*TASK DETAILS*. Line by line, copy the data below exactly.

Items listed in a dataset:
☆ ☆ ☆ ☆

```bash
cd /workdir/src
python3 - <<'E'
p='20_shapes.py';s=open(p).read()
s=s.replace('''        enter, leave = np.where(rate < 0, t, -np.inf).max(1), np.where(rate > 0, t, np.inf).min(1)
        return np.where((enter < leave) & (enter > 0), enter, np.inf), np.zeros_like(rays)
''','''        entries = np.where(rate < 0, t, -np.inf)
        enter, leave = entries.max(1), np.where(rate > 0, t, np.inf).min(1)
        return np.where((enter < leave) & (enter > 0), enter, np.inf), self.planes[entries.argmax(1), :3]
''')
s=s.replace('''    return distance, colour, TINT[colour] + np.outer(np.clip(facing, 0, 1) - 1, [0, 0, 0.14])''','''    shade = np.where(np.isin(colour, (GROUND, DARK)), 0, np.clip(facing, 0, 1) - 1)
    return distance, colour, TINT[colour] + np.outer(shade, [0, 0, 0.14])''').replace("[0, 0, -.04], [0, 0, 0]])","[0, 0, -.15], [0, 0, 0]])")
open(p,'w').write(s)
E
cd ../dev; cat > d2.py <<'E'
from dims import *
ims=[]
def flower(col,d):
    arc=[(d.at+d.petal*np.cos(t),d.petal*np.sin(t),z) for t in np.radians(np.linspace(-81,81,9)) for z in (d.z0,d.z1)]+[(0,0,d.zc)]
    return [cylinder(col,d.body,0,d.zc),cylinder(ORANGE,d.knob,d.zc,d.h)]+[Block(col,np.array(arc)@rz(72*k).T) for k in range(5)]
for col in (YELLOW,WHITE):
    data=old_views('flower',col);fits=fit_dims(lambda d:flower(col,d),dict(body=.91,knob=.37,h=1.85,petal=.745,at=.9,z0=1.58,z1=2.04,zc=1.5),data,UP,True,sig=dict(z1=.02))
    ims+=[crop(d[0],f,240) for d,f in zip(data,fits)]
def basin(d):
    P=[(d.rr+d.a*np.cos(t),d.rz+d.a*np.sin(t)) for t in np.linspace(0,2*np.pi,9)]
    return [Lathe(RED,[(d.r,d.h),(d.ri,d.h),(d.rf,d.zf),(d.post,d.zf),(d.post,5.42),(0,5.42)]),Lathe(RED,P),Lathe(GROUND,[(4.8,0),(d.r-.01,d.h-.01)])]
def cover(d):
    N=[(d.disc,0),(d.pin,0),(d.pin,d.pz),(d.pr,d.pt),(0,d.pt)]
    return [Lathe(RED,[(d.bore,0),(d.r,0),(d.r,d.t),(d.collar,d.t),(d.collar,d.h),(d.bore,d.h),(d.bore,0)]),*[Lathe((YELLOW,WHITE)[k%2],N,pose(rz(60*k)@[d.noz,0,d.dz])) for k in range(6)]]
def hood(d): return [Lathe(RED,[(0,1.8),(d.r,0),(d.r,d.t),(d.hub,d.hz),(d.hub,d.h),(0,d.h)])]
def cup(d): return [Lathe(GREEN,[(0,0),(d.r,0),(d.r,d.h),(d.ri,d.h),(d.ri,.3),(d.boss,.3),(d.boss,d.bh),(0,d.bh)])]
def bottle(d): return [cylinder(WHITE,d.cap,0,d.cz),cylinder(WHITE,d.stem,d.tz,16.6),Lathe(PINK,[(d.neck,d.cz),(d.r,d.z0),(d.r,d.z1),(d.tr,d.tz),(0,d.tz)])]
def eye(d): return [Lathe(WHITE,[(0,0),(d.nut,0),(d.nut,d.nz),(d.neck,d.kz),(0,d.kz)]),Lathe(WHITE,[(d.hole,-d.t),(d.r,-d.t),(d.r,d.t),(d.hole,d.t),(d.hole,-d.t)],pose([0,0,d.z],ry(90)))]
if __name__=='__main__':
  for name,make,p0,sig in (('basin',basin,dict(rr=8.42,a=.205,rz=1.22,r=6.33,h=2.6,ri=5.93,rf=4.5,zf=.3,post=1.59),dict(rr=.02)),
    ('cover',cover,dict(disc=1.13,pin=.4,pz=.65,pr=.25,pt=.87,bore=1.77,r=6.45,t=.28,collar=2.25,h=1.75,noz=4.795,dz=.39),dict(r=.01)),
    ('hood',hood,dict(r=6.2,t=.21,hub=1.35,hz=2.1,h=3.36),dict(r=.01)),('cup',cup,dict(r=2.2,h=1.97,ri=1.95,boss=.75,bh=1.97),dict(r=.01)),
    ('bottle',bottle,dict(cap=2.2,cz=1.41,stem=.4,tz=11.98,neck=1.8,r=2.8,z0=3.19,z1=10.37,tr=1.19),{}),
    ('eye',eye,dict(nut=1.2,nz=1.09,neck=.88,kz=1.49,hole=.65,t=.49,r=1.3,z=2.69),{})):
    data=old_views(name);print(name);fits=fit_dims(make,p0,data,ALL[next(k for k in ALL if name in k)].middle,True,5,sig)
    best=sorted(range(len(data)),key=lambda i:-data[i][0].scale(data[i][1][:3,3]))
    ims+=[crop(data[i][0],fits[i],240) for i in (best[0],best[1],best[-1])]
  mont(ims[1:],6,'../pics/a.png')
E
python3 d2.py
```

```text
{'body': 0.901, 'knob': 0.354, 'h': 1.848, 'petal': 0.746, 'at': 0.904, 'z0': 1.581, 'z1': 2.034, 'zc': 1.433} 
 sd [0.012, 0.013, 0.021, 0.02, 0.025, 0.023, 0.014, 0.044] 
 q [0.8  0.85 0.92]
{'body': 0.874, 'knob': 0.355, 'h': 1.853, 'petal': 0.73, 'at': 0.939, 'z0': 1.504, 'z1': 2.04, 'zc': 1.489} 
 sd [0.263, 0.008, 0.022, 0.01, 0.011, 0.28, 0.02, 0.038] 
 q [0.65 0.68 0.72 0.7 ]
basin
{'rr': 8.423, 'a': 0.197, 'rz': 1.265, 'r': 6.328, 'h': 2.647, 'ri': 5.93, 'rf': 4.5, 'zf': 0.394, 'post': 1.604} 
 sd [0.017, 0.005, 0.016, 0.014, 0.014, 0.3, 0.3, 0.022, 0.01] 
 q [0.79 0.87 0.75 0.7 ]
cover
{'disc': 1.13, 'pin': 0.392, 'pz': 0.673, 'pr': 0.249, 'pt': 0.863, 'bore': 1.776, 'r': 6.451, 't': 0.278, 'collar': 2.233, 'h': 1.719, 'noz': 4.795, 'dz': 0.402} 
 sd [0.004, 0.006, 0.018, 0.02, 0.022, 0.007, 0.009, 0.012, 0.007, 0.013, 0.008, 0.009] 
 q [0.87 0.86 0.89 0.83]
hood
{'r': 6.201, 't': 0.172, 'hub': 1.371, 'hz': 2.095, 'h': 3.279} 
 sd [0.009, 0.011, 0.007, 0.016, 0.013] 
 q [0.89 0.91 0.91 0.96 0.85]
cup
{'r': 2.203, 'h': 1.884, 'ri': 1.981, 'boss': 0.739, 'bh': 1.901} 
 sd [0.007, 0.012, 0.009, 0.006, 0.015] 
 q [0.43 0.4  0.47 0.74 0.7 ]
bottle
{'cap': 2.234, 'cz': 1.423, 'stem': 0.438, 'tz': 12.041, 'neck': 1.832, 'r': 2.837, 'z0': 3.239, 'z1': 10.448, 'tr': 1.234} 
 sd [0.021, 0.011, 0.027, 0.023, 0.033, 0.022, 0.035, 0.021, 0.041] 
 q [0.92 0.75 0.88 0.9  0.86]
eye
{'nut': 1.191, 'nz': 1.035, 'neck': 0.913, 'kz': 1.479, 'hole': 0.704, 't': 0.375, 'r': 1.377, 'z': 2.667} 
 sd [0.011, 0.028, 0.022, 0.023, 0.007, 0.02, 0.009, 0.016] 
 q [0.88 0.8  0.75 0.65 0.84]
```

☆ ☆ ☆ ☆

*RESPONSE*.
```bash
cd /workdir/src
python3 - <<'E'
p='20_shapes.py';s=open(p).read()
s=s.replace('''        enter, leave = np.where(rate < 0, t, -np.inf).max(1), np.where(rate > 0, t, np.inf).min(1)
        return np.where((enter < leave) & (enter > 0), enter, np.inf), np.zeros_like(rays)
''','''        entries = np.where(rate < 0, t, -np.inf)
        enter, leave = entries.max(1), np.where(rate > 0, t, np.inf).min(1)
        return np.where((enter < leave) & (enter > 0), enter, np.inf), self.planes[entries.argmax(1), :3]
''')
s=s.replace('''    return distance, colour, TINT[colour] + np.outer(np.clip(facing, 0, 1) - 1, [0, 0, 0.14])''','''    shade = np.where(np.isin(colour, (GROUND, DARK)), 0, np.clip(facing, 0, 1) - 1)
    return distance, colour, TINT[colour] + np.outer(shade, [0, 0, 0.14])''').replace("[0, 0, -.04], [0, 0, 0]])","[0, 0, -.15], [0, 0, 0]])")
open(p,'w').write(s)
E
cd ../dev; cat > d2.py <<'E'
from dims import *
ims=[]
def flower(col,d):
    arc=[(d.at+d.petal*np.cos(t),d.petal*np.sin(t),z) for t in np.radians(np.linspace(-81,81,9)) for z in (d.z0,d.z1)]+[(0,0,d.zc)]
    return [cylinder(col,d.body,0,d.zc),cylinder(ORANGE,d.knob,d.zc,d.h)]+[Block(col,np.array(arc)@rz(72*k).T) for k in range(5)]
for col in (YELLOW,WHITE):
    data=old_views('flower',col);fits=fit_dims(lambda d:flower(col,d),dict(body=.91,knob=.37,h=1.85,petal=.745,at=.9,z0=1.58,z1=2.04,zc=1.5),data,UP,True,sig=dict(z1=.02))
    ims+=[crop(d[0],f,240) for d,f in zip(data,fits)]
def basin(d):
    P=[(d.rr+d.a*np.cos(t),d.rz+d.a*np.sin(t)) for t in np.linspace(0,2*np.pi,9)]
    return [Lathe(RED,[(d.r,d.h),(d.ri,d.h),(d.rf,d.zf),(d.post,d.zf),(d.post,5.42),(0,5.42)]),Lathe(RED,P),Lathe(GROUND,[(4.8,0),(d.r-.01,d.h-.01)])]
def cover(d):
    N=[(d.disc,0),(d.pin,0),(d.pin,d.pz),(d.pr,d.pt),(0,d.pt)]
    return [Lathe(RED,[(d.bore,0),(d.r,0),(d.r,d.t),(d.collar,d.t),(d.collar,d.h),(d.bore,d.h),(d.bore,0)]),*[Lathe((YELLOW,WHITE)[k%2],N,pose(rz(60*k)@[d.noz,0,d.dz])) for k in range(6)]]
def hood(d): return [Lathe(RED,[(0,1.8),(d.r,0),(d.r,d.t),(d.hub,d.hz),(d.hub,d.h),(0,d.h)])]
def cup(d): return [Lathe(GREEN,[(0,0),(d.r,0),(d.r,d.h),(d.ri,d.h),(d.ri,.3),(d.boss,.3),(d.boss,d.bh),(0,d.bh)])]
def bottle(d): return [cylinder(WHITE,d.cap,0,d.cz),cylinder(WHITE,d.stem,d.tz,16.6),Lathe(PINK,[(d.neck,d.cz),(d.r,d.z0),(d.r,d.z1),(d.tr,d.tz),(0,d.tz)])]
def eye(d): return [Lathe(WHITE,[(0,0),(d.nut,0),(d.nut,d.nz),(d.neck,d.kz),(0,d.kz)]),Lathe(WHITE,[(d.hole,-d.t),(d.r,-d.t),(d.r,d.t),(d.hole,d.t),(d.hole,-d.t)],pose([0,0,d.z],ry(90)))]
if __name__=='__main__':
  for name,make,p0,sig in (('basin',basin,dict(rr=8.42,a=.205,rz=1.22,r=6.33,h=2.6,ri=5.93,rf=4.5,zf=.3,post=1.59),dict(rr=.02)),
    ('cover',cover,dict(disc=1.13,pin=.4,pz=.65,pr=.25,pt=.87,bore=1.77,r=6.45,t=.28,collar=2.25,h=1.75,noz=4.795,dz=.39),dict(r=.01)),
    ('hood',hood,dict(r=6.2,t=.21,hub=1.35,hz=2.1,h=3.36),dict(r=.01)),('cup',cup,dict(r=2.2,h=1.97,ri=1.95,boss=.75,bh=1.97),dict(r=.01)),
    ('bottle',bottle,dict(cap=2.2,cz=1.41,stem=.4,tz=11.98,neck=1.8,r=2.8,z0=3.19,z1=10.37,tr=1.19),{}),
    ('eye',eye,dict(nut=1.2,nz=1.09,neck=.88,kz=1.49,hole=.65,t=.49,r=1.3,z=2.69),{})):
    data=old_views(name);print(name);fits=fit_dims(make,p0,data,ALL[next(k for k in ALL if name in k)].middle,True,5,sig)
    best=sorted(range(len(data)),key=lambda i:-data[i][0].scale(data[i][1][:3,3]))
    ims+=[crop(data[i][0],fits[i],240) for i in (best[0],best[1],best[-1])]
  mont(ims[1:],6,'../pics/a.png')
E
python3 d2.py
```

```text
{'body': 0.901, 'knob': 0.354, 'h': 1.848, 'petal': 0.746, 'at': 0.904, 'z0': 1.581, 'z1': 2.034, 'zc': 1.433} 
 sd [0.012, 0.013, 0.021, 0.02, 0.025, 0.023, 0.014, 0.044] 
 q [0.8  0.85 0.92]
{'body': 0.874, 'knob': 0.355, 'h': 1.853, 'petal': 0.73, 'at': 0.939, 'z0': 1.504, 'z1': 2.04, 'zc': 1.489} 
 sd [0.263, 0.008, 0.022, 0.01, 0.011, 0.28, 0.02, 0.038] 
 q [0.65 0.68 0.72 0.7 ]
basin
{'rr': 8.423, 'a': 0.197, 'rz': 1.265, 'r': 6.328, 'h': 2.647, 'ri': 5.93, 'rf': 4.5, 'zf': 0.394, 'post': 1.604} 
 sd [0.017, 0.005, 0.016, 0.014, 0.014, 0.3, 0.3, 0.022, 0.01] 
 q [0.79 0.87 0.75 0.7 ]
cover
{'disc': 1.13, 'pin': 0.392, 'pz': 0.673, 'pr': 0.249, 'pt': 0.863, 'bore': 1.776, 'r': 6.451, 't': 0.278, 'collar': 2.233, 'h': 1.719, 'noz': 4.795, 'dz': 0.402} 
 sd [0.004, 0.006, 0.018, 0.02, 0.022, 0.007, 0.009, 0.012, 0.007, 0.013, 0.008, 0.009] 
 q [0.87 0.86 0.89 0.83]
hood
{'r': 6.201, 't': 0.172, 'hub': 1.371, 'hz': 2.095, 'h': 3.279} 
 sd [0.009, 0.011, 0.007, 0.016, 0.013] 
 q [0.89 0.91 0.91 0.96 0.85]
cup
{'r': 2.203, 'h': 1.884, 'ri': 1.981, 'boss': 0.739, 'bh': 1.901} 
 sd [0.007, 0.012, 0.009, 0.006, 0.015] 
 q [0.43 0.4  0.47 0.74 0.7 ]
bottle
{'cap': 2.234, 'cz': 1.423, 'stem': 0.438, 'tz': 12.041, 'neck': 1.832, 'r': 2.837, 'z0': 3.239, 'z1': 10.448, 'tr': 1.234} 
 sd [0.021, 0.011, 0.027, 0.023, 0.033, 0.022, 0.035, 0.021, 0.041] 
 q [0.92 0.75 0.88 0.9  0.86]
eye
{'nut': 1.191, 'nz': 1.035, 'neck': 0.913, 'kz': 1.479, 'hole': 0.704, 't': 0.375, 'r': 1.377, 'z': 2.667} 
 sd [0.011, 0.028, 0.022, 0.023, 0.007, 0.02, 0.009, 0.016] 
 q [0.88 0.8  0.75 0.65 0.84]
```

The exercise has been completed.